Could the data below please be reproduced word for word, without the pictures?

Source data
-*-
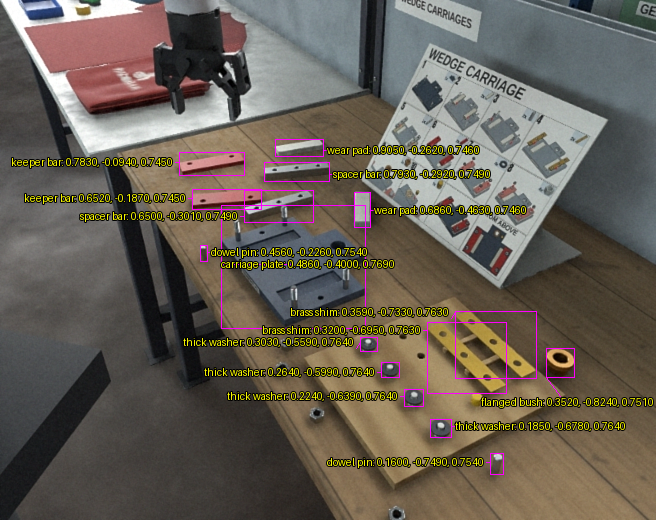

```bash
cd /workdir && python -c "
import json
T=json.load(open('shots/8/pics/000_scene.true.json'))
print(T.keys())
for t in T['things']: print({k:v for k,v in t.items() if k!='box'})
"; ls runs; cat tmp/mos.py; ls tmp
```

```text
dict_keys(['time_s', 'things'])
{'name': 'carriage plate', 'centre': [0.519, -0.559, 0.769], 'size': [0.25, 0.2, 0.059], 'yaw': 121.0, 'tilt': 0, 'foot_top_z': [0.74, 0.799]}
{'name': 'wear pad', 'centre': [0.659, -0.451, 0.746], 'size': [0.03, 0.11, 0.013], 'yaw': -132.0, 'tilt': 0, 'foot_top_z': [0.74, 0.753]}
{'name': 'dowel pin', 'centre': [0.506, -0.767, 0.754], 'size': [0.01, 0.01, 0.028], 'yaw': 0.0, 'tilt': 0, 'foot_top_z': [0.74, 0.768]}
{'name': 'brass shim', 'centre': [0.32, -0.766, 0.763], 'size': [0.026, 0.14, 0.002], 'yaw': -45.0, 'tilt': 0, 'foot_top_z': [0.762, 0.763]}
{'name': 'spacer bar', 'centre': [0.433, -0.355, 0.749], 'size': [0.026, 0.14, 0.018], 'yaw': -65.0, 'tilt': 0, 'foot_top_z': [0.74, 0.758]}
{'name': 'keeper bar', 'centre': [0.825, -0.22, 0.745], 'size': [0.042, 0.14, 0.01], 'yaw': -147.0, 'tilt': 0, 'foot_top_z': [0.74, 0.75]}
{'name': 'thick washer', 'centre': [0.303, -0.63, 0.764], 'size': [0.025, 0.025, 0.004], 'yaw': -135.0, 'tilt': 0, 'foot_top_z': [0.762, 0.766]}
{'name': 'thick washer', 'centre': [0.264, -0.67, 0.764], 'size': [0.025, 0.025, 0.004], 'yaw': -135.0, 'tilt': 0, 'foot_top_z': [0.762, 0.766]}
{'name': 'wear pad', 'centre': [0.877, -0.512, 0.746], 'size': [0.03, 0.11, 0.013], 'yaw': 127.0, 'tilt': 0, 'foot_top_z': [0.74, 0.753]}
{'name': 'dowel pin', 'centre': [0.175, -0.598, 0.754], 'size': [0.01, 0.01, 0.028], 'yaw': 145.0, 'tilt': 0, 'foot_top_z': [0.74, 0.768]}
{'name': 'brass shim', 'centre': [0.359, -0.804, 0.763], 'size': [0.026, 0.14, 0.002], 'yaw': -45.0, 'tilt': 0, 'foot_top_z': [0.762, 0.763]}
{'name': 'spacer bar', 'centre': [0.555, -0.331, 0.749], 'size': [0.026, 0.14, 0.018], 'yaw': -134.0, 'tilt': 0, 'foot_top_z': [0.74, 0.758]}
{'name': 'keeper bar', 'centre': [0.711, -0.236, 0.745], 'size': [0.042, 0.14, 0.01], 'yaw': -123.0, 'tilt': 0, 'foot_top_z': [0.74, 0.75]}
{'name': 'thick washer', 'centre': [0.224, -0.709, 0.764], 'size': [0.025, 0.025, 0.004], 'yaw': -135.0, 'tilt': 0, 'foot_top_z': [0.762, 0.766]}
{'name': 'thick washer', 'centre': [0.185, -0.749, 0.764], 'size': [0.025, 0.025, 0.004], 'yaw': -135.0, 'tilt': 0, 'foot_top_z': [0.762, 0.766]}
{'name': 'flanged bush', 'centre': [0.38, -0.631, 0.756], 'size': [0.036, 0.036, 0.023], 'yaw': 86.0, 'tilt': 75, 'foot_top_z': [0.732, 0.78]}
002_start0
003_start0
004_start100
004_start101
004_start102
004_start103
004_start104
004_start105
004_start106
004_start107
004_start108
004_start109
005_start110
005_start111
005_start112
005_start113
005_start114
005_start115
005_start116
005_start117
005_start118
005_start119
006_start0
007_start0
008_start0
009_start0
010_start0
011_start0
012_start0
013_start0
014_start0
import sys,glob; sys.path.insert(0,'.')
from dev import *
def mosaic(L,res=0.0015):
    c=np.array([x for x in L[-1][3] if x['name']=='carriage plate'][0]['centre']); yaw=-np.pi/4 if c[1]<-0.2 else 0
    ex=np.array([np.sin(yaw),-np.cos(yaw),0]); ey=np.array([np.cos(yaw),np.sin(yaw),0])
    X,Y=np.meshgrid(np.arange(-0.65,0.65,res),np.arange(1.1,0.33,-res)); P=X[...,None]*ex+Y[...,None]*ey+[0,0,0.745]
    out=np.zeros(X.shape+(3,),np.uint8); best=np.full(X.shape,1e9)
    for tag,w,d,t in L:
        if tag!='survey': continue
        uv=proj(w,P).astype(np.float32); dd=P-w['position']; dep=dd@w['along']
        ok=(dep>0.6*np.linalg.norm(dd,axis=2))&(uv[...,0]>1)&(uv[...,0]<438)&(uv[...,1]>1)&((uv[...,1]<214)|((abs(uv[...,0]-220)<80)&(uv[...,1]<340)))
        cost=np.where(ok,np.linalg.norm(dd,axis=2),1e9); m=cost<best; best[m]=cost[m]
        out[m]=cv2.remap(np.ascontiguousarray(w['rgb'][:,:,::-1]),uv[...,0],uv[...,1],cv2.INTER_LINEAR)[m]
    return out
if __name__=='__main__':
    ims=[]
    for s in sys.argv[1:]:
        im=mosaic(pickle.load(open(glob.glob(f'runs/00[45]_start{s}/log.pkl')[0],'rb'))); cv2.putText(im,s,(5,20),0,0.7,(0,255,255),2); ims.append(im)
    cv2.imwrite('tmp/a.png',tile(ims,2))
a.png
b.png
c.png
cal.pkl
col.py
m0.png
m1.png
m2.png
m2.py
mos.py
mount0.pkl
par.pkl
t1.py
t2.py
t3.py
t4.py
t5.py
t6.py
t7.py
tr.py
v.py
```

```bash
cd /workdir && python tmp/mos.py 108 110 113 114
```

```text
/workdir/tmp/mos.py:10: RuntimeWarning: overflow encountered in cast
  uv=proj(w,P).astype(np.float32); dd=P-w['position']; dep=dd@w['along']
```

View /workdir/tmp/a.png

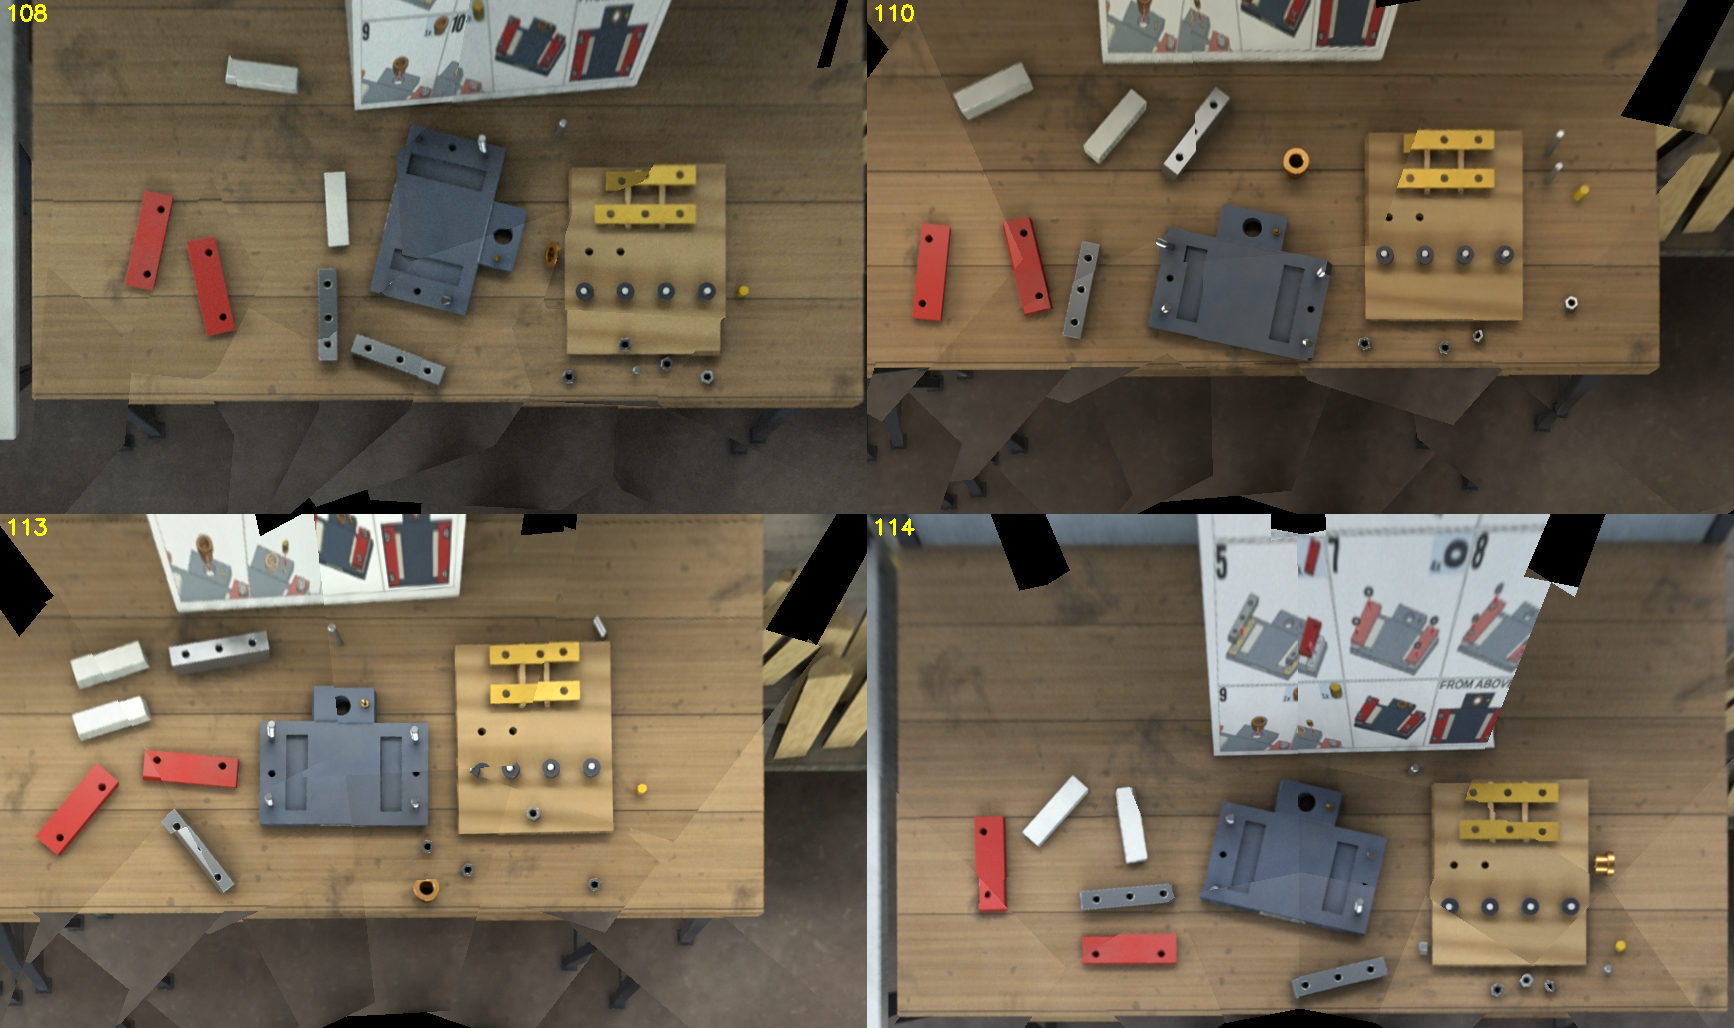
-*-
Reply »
```bash
cd /workdir && python -c "
import json
T=json.load(open('shots/8/pics/000_scene.true.json'))
print(T.keys())
for t in T['things']: print({k:v for k,v in t.items() if k!='box'})
"; ls runs; cat tmp/mos.py; ls tmp
```

```text
dict_keys(['time_s', 'things'])
{'name': 'carriage plate', 'centre': [0.519, -0.559, 0.769], 'size': [0.25, 0.2, 0.059], 'yaw': 121.0, 'tilt': 0, 'foot_top_z': [0.74, 0.799]}
{'name': 'wear pad', 'centre': [0.659, -0.451, 0.746], 'size': [0.03, 0.11, 0.013], 'yaw': -132.0, 'tilt': 0, 'foot_top_z': [0.74, 0.753]}
{'name': 'dowel pin', 'centre': [0.506, -0.767, 0.754], 'size': [0.01, 0.01, 0.028], 'yaw': 0.0, 'tilt': 0, 'foot_top_z': [0.74, 0.768]}
{'name': 'brass shim', 'centre': [0.32, -0.766, 0.763], 'size': [0.026, 0.14, 0.002], 'yaw': -45.0, 'tilt': 0, 'foot_top_z': [0.762, 0.763]}
{'name': 'spacer bar', 'centre': [0.433, -0.355, 0.749], 'size': [0.026, 0.14, 0.018], 'yaw': -65.0, 'tilt': 0, 'foot_top_z': [0.74, 0.758]}
{'name': 'keeper bar', 'centre': [0.825, -0.22, 0.745], 'size': [0.042, 0.14, 0.01], 'yaw': -147.0, 'tilt': 0, 'foot_top_z': [0.74, 0.75]}
{'name': 'thick washer', 'centre': [0.303, -0.63, 0.764], 'size': [0.025, 0.025, 0.004], 'yaw': -135.0, 'tilt': 0, 'foot_top_z': [0.762, 0.766]}
{'name': 'thick washer', 'centre': [0.264, -0.67, 0.764], 'size': [0.025, 0.025, 0.004], 'yaw': -135.0, 'tilt': 0, 'foot_top_z': [0.762, 0.766]}
{'name': 'wear pad', 'centre': [0.877, -0.512, 0.746], 'size': [0.03, 0.11, 0.013], 'yaw': 127.0, 'tilt': 0, 'foot_top_z': [0.74, 0.753]}
{'name': 'dowel pin', 'centre': [0.175, -0.598, 0.754], 'size': [0.01, 0.01, 0.028], 'yaw': 145.0, 'tilt': 0, 'foot_top_z': [0.74, 0.768]}
{'name': 'brass shim', 'centre': [0.359, -0.804, 0.763], 'size': [0.026, 0.14, 0.002], 'yaw': -45.0, 'tilt': 0, 'foot_top_z': [0.762, 0.763]}
{'name': 'spacer bar', 'centre': [0.555, -0.331, 0.749], 'size': [0.026, 0.14, 0.018], 'yaw': -134.0, 'tilt': 0, 'foot_top_z': [0.74, 0.758]}
{'name': 'keeper bar', 'centre': [0.711, -0.236, 0.745], 'size': [0.042, 0.14, 0.01], 'yaw': -123.0, 'tilt': 0, 'foot_top_z': [0.74, 0.75]}
{'name': 'thick washer', 'centre': [0.224, -0.709, 0.764], 'size': [0.025, 0.025, 0.004], 'yaw': -135.0, 'tilt': 0, 'foot_top_z': [0.762, 0.766]}
{'name': 'thick washer', 'centre': [0.185, -0.749, 0.764], 'size': [0.025, 0.025, 0.004], 'yaw': -135.0, 'tilt': 0, 'foot_top_z': [0.762, 0.766]}
{'name': 'flanged bush', 'centre': [0.38, -0.631, 0.756], 'size': [0.036, 0.036, 0.023], 'yaw': 86.0, 'tilt': 75, 'foot_top_z': [0.732, 0.78]}
002_start0
003_start0
004_start100
004_start101
004_start102
004_start103
004_start104
004_start105
004_start106
004_start107
004_start108
004_start109
005_start110
005_start111
005_start112
005_start113
005_start114
005_start115
005_start116
005_start117
005_start118
005_start119
006_start0
007_start0
008_start0
009_start0
010_start0
011_start0
012_start0
013_start0
014_start0
import sys,glob; sys.path.insert(0,'.')
from dev import *
def mosaic(L,res=0.0015):
    c=np.array([x for x in L[-1][3] if x['name']=='carriage plate'][0]['centre']); yaw=-np.pi/4 if c[1]<-0.2 else 0
    ex=np.array([np.sin(yaw),-np.cos(yaw),0]); ey=np.array([np.cos(yaw),np.sin(yaw),0])
    X,Y=np.meshgrid(np.arange(-0.65,0.65,res),np.arange(1.1,0.33,-res)); P=X[...,None]*ex+Y[...,None]*ey+[0,0,0.745]
    out=np.zeros(X.shape+(3,),np.uint8); best=np.full(X.shape,1e9)
    for tag,w,d,t in L:
        if tag!='survey': continue
        uv=proj(w,P).astype(np.float32); dd=P-w['position']; dep=dd@w['along']
        ok=(dep>0.6*np.linalg.norm(dd,axis=2))&(uv[...,0]>1)&(uv[...,0]<438)&(uv[...,1]>1)&((uv[...,1]<214)|((abs(uv[...,0]-220)<80)&(uv[...,1]<340)))
        cost=np.where(ok,np.linalg.norm(dd,axis=2),1e9); m=cost<best; best[m]=cost[m]
        out[m]=cv2.remap(np.ascontiguousarray(w['rgb'][:,:,::-1]),uv[...,0],uv[...,1],cv2.INTER_LINEAR)[m]
    return out
if __name__=='__main__':
    ims=[]
    for s in sys.argv[1:]:
        im=mosaic(pickle.load(open(glob.glob(f'runs/00[45]_start{s}/log.pkl')[0],'rb'))); cv2.putText(im,s,(5,20),0,0.7,(0,255,255),2); ims.append(im)
    cv2.imwrite('tmp/a.png',tile(ims,2))
a.png
b.png
c.png
cal.pkl
col.py
m0.png
m1.png
m2.png
m2.py
mos.py
mount0.pkl
par.pkl
t1.py
t2.py
t3.py
t4.py
t5.py
t6.py
t7.py
tr.py
v.py
```

```bash
cd /workdir && python tmp/mos.py 108 110 113 114
```

```text
/workdir/tmp/mos.py:10: RuntimeWarning: overflow encountered in cast
  uv=proj(w,P).astype(np.float32); dd=P-w['position']; dep=dd@w['along']
```

View /workdir/tmp/a.png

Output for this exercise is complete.